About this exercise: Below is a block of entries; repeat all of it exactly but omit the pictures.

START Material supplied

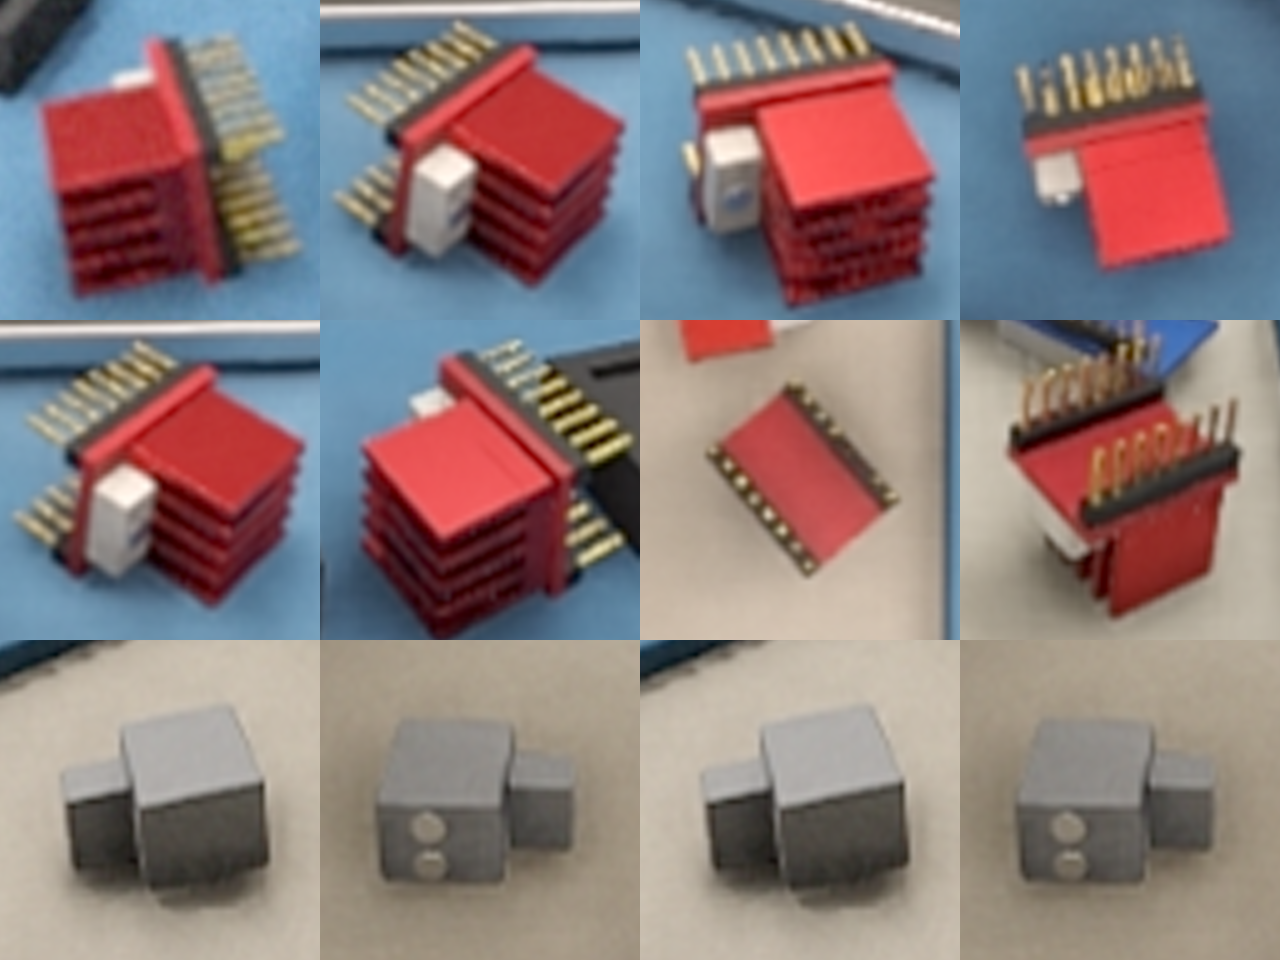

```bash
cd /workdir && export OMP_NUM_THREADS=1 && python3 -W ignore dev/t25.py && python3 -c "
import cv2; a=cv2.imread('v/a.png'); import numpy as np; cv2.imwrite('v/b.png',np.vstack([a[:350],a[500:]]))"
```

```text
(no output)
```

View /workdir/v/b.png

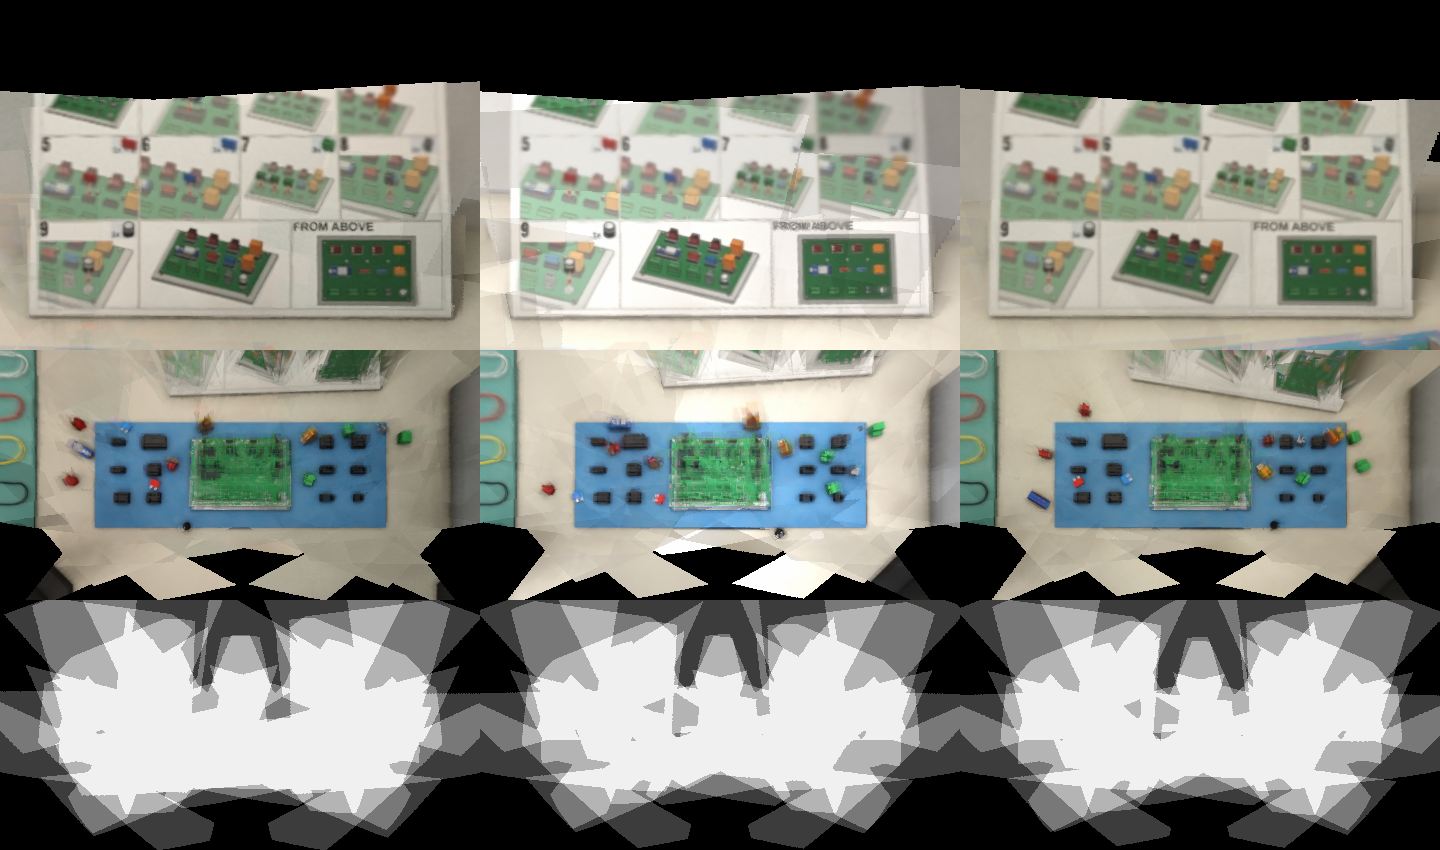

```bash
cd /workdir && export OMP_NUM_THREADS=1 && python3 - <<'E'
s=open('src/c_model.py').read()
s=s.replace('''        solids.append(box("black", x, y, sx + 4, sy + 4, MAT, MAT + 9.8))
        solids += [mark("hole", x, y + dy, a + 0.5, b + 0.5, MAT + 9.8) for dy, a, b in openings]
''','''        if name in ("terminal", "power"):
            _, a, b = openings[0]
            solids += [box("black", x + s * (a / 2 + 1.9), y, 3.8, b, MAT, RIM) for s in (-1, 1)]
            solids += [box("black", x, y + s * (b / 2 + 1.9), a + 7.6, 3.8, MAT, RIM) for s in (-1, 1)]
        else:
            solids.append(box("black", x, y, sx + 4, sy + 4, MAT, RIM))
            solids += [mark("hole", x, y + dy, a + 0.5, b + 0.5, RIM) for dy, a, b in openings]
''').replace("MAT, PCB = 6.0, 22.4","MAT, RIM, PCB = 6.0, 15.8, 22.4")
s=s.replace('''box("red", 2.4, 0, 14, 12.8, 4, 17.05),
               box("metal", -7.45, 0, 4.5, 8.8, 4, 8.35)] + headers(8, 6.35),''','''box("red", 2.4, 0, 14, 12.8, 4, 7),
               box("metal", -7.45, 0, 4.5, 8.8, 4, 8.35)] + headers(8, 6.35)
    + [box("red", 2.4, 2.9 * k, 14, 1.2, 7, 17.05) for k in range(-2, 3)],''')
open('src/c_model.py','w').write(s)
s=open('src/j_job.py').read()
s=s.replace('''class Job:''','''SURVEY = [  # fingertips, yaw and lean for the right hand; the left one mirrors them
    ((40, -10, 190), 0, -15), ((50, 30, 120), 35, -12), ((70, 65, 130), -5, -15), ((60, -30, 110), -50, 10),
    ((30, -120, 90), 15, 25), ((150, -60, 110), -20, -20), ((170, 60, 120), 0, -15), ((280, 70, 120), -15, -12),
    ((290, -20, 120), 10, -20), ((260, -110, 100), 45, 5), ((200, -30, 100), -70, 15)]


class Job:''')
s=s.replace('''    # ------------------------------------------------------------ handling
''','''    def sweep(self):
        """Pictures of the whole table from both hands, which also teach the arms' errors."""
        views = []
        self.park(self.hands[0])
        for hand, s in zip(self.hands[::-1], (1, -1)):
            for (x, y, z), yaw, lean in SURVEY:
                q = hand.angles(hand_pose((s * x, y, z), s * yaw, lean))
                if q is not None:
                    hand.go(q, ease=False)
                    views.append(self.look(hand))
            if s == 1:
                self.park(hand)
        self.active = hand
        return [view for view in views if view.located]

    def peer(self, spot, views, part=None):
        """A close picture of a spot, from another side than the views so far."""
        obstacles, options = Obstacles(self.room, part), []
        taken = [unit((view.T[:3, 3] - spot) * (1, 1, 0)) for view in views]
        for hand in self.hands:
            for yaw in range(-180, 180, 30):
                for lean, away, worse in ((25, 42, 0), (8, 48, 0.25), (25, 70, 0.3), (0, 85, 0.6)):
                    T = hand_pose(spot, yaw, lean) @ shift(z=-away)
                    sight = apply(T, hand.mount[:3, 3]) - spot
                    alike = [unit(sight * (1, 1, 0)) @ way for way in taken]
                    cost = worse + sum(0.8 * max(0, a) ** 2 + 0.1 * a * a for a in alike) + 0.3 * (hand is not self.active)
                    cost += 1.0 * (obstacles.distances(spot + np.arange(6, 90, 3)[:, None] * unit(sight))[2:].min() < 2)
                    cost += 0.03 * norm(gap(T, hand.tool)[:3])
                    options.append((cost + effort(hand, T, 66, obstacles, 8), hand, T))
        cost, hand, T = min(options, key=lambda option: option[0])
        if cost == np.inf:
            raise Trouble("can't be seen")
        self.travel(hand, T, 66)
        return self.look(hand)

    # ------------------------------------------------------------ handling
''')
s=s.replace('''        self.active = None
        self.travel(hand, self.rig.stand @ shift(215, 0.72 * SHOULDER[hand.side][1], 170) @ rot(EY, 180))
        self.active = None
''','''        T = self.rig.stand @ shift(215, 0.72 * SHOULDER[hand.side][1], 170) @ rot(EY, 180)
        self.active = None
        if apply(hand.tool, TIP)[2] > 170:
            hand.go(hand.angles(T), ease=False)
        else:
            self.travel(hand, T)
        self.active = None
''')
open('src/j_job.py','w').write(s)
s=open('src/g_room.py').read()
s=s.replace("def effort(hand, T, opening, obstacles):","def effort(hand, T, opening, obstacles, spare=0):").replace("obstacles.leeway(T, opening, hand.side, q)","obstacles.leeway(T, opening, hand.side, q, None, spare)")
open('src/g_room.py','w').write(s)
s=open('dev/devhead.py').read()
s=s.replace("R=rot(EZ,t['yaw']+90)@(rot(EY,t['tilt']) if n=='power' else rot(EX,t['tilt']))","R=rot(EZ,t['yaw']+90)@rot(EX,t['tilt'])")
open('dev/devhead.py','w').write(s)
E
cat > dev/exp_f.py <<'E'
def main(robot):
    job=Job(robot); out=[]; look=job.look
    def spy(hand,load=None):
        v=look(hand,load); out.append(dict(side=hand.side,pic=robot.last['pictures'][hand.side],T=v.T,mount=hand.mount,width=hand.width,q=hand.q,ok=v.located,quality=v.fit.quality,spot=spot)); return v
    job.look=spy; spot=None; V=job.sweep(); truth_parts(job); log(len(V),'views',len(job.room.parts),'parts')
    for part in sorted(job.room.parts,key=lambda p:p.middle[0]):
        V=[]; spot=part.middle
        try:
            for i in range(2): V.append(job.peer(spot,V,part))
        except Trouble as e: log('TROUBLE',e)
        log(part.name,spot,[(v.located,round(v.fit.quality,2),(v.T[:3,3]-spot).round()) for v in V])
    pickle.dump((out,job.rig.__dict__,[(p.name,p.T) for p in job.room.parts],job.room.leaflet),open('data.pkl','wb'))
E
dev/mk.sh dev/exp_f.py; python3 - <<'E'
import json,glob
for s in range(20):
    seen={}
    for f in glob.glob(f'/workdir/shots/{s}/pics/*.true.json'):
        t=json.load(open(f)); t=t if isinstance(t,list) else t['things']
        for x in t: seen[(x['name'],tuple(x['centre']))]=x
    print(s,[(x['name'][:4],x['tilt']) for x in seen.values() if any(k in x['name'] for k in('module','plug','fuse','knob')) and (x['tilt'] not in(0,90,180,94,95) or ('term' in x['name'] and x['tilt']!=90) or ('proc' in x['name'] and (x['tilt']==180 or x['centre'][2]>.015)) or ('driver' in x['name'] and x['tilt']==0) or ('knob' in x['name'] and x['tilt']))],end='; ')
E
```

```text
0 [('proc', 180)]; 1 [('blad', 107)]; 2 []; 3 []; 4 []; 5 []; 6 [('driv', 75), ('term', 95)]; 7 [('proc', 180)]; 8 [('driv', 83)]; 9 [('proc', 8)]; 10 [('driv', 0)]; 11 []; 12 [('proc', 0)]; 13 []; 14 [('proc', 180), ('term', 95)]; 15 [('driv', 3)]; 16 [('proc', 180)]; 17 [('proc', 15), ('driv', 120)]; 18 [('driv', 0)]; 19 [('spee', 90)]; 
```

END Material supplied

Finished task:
```bash
cd /workdir && export OMP_NUM_THREADS=1 && python3 -W ignore dev/t25.py && python3 -c "
import cv2; a=cv2.imread('v/a.png'); import numpy as np; cv2.imwrite('v/b.png',np.vstack([a[:350],a[500:]]))"
```

```text
(no output)
```

View /workdir/v/b.png


```bash
cd /workdir && export OMP_NUM_THREADS=1 && python3 - <<'E'
s=open('src/c_model.py').read()
s=s.replace('''        solids.append(box("black", x, y, sx + 4, sy + 4, MAT, MAT + 9.8))
        solids += [mark("hole", x, y + dy, a + 0.5, b + 0.5, MAT + 9.8) for dy, a, b in openings]
''','''        if name in ("terminal", "power"):
            _, a, b = openings[0]
            solids += [box("black", x + s * (a / 2 + 1.9), y, 3.8, b, MAT, RIM) for s in (-1, 1)]
            solids += [box("black", x, y + s * (b / 2 + 1.9), a + 7.6, 3.8, MAT, RIM) for s in (-1, 1)]
        else:
            solids.append(box("black", x, y, sx + 4, sy + 4, MAT, RIM))
            solids += [mark("hole", x, y + dy, a + 0.5, b + 0.5, RIM) for dy, a, b in openings]
''').replace("MAT, PCB = 6.0, 22.4","MAT, RIM, PCB = 6.0, 15.8, 22.4")
s=s.replace('''box("red", 2.4, 0, 14, 12.8, 4, 17.05),
               box("metal", -7.45, 0, 4.5, 8.8, 4, 8.35)] + headers(8, 6.35),''','''box("red", 2.4, 0, 14, 12.8, 4, 7),
               box("metal", -7.45, 0, 4.5, 8.8, 4, 8.35)] + headers(8, 6.35)
    + [box("red", 2.4, 2.9 * k, 14, 1.2, 7, 17.05) for k in range(-2, 3)],''')
open('src/c_model.py','w').write(s)
s=open('src/j_job.py').read()
s=s.replace('''class Job:''','''SURVEY = [  # fingertips, yaw and lean for the right hand; the left one mirrors them
    ((40, -10, 190), 0, -15), ((50, 30, 120), 35, -12), ((70, 65, 130), -5, -15), ((60, -30, 110), -50, 10),
    ((30, -120, 90), 15, 25), ((150, -60, 110), -20, -20), ((170, 60, 120), 0, -15), ((280, 70, 120), -15, -12),
    ((290, -20, 120), 10, -20), ((260, -110, 100), 45, 5), ((200, -30, 100), -70, 15)]


class Job:''')
s=s.replace('''    # ------------------------------------------------------------ handling
''','''    def sweep(self):
        """Pictures of the whole table from both hands, which also teach the arms' errors."""
        views = []
        self.park(self.hands[0])
        for hand, s in zip(self.hands[::-1], (1, -1)):
            for (x, y, z), yaw, lean in SURVEY:
                q = hand.angles(hand_pose((s * x, y, z), s * yaw, lean))
                if q is not None:
                    hand.go(q, ease=False)
                    views.append(self.look(hand))
            if s == 1:
                self.park(hand)
        self.active = hand
        return [view for view in views if view.located]

    def peer(self, spot, views, part=None):
        """A close picture of a spot, from another side than the views so far."""
        obstacles, options = Obstacles(self.room, part), []
        taken = [unit((view.T[:3, 3] - spot) * (1, 1, 0)) for view in views]
        for hand in self.hands:
            for yaw in range(-180, 180, 30):
                for lean, away, worse in ((25, 42, 0), (8, 48, 0.25), (25, 70, 0.3), (0, 85, 0.6)):
                    T = hand_pose(spot, yaw, lean) @ shift(z=-away)
                    sight = apply(T, hand.mount[:3, 3]) - spot
                    alike = [unit(sight * (1, 1, 0)) @ way for way in taken]
                    cost = worse + sum(0.8 * max(0, a) ** 2 + 0.1 * a * a for a in alike) + 0.3 * (hand is not self.active)
                    cost += 1.0 * (obstacles.distances(spot + np.arange(6, 90, 3)[:, None] * unit(sight))[2:].min() < 2)
                    cost += 0.03 * norm(gap(T, hand.tool)[:3])
                    options.append((cost + effort(hand, T, 66, obstacles, 8), hand, T))
        cost, hand, T = min(options, key=lambda option: option[0])
        if cost == np.inf:
            raise Trouble("can't be seen")
        self.travel(hand, T, 66)
        return self.look(hand)

    # ------------------------------------------------------------ handling
''')
s=s.replace('''        self.active = None
        self.travel(hand, self.rig.stand @ shift(215, 0.72 * SHOULDER[hand.side][1], 170) @ rot(EY, 180))
        self.active = None
''','''        T = self.rig.stand @ shift(215, 0.72 * SHOULDER[hand.side][1], 170) @ rot(EY, 180)
        self.active = None
        if apply(hand.tool, TIP)[2] > 170:
            hand.go(hand.angles(T), ease=False)
        else:
            self.travel(hand, T)
        self.active = None
''')
open('src/j_job.py','w').write(s)
s=open('src/g_room.py').read()
s=s.replace("def effort(hand, T, opening, obstacles):","def effort(hand, T, opening, obstacles, spare=0):").replace("obstacles.leeway(T, opening, hand.side, q)","obstacles.leeway(T, opening, hand.side, q, None, spare)")
open('src/g_room.py','w').write(s)
s=open('dev/devhead.py').read()
s=s.replace("R=rot(EZ,t['yaw']+90)@(rot(EY,t['tilt']) if n=='power' else rot(EX,t['tilt']))","R=rot(EZ,t['yaw']+90)@rot(EX,t['tilt'])")
open('dev/devhead.py','w').write(s)
E
cat > dev/exp_f.py <<'E'
def main(robot):
    job=Job(robot); out=[]; look=job.look
    def spy(hand,load=None):
        v=look(hand,load); out.append(dict(side=hand.side,pic=robot.last['pictures'][hand.side],T=v.T,mount=hand.mount,width=hand.width,q=hand.q,ok=v.located,quality=v.fit.quality,spot=spot)); return v
    job.look=spy; spot=None; V=job.sweep(); truth_parts(job); log(len(V),'views',len(job.room.parts),'parts')
    for part in sorted(job.room.parts,key=lambda p:p.middle[0]):
        V=[]; spot=part.middle
        try:
            for i in range(2): V.append(job.peer(spot,V,part))
        except Trouble as e: log('TROUBLE',e)
        log(part.name,spot,[(v.located,round(v.fit.quality,2),(v.T[:3,3]-spot).round()) for v in V])
    pickle.dump((out,job.rig.__dict__,[(p.name,p.T) for p in job.room.parts],job.room.leaflet),open('data.pkl','wb'))
E
dev/mk.sh dev/exp_f.py; python3 - <<'E'
import json,glob
for s in range(20):
    seen={}
    for f in glob.glob(f'/workdir/shots/{s}/pics/*.true.json'):
        t=json.load(open(f)); t=t if isinstance(t,list) else t['things']
        for x in t: seen[(x['name'],tuple(x['centre']))]=x
    print(s,[(x['name'][:4],x['tilt']) for x in seen.values() if any(k in x['name'] for k in('module','plug','fuse','knob')) and (x['tilt'] not in(0,90,180,94,95) or ('term' in x['name'] and x['tilt']!=90) or ('proc' in x['name'] and (x['tilt']==180 or x['centre'][2]>.015)) or ('driver' in x['name'] and x['tilt']==0) or ('knob' in x['name'] and x['tilt']))],end='; ')
E
```

```text
0 [('proc', 180)]; 1 [('blad', 107)]; 2 []; 3 []; 4 []; 5 []; 6 [('driv', 75), ('term', 95)]; 7 [('proc', 180)]; 8 [('driv', 83)]; 9 [('proc', 8)]; 10 [('driv', 0)]; 11 []; 12 [('proc', 0)]; 13 []; 14 [('proc', 180), ('term', 95)]; 15 [('driv', 3)]; 16 [('proc', 180)]; 17 [('proc', 15), ('driv', 120)]; 18 [('driv', 0)]; 19 [('spee', 90)]; 
```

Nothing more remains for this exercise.